Hoje foi a última vez que subi a calçada para entrar na minha biblioteca.
Senhores de reinos invasores tomaram para si o edifício cor-de-rosa onde passei horas da mesma cor.
Dizem-me que as coisas mudam, e eu aceito. É uma inevitabilidade da vida, e é bom que exista.
Mas a morte de uma biblioteca nunca é uma coisa positiva; e se a palavra parece demasiado forte, ainda assim é como o sinto - e nem preciso percorrer o caminho que fala dos livros que deixam de estar disponíveis aos olhos dos leitores-aprendizes, e que por isso os não vão poder guiar; e muito menos o das políticas que levaram a este fim.
Basta-me olhar o edifício que tornava a minha biblioteca tão bonita, e caminhar no soalho que range ecos de quando era uma casa nobre.

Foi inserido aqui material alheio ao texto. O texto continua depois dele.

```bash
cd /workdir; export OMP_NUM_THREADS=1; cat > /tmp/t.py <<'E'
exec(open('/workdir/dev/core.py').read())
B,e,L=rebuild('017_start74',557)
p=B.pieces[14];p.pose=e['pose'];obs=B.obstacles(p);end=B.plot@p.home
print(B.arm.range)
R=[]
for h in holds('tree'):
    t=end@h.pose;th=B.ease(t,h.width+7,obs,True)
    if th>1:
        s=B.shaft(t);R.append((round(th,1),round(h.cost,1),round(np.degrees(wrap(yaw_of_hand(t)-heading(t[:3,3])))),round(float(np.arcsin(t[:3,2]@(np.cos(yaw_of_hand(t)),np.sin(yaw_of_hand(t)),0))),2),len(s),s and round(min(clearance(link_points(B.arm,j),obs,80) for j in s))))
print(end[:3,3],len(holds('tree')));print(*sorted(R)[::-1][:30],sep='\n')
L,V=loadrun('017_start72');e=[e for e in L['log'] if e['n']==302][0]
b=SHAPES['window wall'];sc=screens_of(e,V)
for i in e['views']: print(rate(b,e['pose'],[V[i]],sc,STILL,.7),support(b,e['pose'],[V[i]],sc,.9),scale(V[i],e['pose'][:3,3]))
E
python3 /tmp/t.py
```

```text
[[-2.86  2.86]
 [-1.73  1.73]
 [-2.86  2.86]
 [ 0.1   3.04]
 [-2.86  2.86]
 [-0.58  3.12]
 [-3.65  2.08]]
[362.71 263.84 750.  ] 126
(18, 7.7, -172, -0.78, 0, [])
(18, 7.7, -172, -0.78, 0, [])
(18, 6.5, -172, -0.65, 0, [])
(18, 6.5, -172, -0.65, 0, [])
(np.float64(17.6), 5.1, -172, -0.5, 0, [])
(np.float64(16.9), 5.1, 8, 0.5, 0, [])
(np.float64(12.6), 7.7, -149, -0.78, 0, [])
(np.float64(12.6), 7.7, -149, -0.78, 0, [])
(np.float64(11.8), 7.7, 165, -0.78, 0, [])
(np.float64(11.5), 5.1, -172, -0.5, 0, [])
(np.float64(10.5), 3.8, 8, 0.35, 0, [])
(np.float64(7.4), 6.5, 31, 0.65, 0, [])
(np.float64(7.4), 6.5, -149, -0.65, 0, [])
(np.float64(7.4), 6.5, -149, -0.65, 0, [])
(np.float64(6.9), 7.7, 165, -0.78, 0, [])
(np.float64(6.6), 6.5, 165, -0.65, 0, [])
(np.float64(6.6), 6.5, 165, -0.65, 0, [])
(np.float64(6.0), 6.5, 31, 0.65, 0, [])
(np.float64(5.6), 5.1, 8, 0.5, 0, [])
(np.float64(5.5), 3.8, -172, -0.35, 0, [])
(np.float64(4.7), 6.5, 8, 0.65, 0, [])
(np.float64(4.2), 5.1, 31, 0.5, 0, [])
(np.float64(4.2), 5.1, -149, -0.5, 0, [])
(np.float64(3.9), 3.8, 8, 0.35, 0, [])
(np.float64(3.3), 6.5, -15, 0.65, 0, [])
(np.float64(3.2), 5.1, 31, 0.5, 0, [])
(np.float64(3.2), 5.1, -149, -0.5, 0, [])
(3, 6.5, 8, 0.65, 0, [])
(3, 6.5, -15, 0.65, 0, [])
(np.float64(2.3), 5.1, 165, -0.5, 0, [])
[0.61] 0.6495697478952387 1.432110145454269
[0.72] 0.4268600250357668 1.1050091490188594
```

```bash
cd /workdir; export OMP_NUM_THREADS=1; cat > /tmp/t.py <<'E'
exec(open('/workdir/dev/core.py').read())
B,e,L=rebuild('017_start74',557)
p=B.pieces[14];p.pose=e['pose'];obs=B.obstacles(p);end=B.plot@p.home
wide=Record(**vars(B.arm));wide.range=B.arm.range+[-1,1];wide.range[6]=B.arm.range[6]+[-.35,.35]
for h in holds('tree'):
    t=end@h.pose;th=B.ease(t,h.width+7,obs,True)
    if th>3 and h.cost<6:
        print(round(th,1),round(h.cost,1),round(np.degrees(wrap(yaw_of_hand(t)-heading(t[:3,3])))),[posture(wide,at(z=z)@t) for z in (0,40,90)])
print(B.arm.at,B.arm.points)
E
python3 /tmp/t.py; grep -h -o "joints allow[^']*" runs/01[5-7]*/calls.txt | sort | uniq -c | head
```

Basta-me sentar numa das mesas encostadas às janelas de vidros pequenos, por onde a luz parecia entrar suavemente, sem fazer barulho, para ler junto com as pessoas.
E saber que foi a última vez.
Basta-me ver a tristeza nos rostos dos funcionários. Não há nada mais triste que um sorriso triste.
Vê-los a arrumar os livros para a mudança, era como se estivessem a sangrar a biblioteca e a pedirem-lhe desculpa.
Para qualquer outra pessoa, nada disto terá talvez importância. E um dia mais tarde, quem sabe se não lhes darei razão.
Mas, sem dar por isso, acabo sempre por pensar na presença do transitório no duradouro. E a perguntar-me o que ficará da biblioteca e das suas pessoas, quando aquelas paredes guardarem coisas menos valiosas. Será que alguém ouvirá o soalho a ranger os nossos ecos?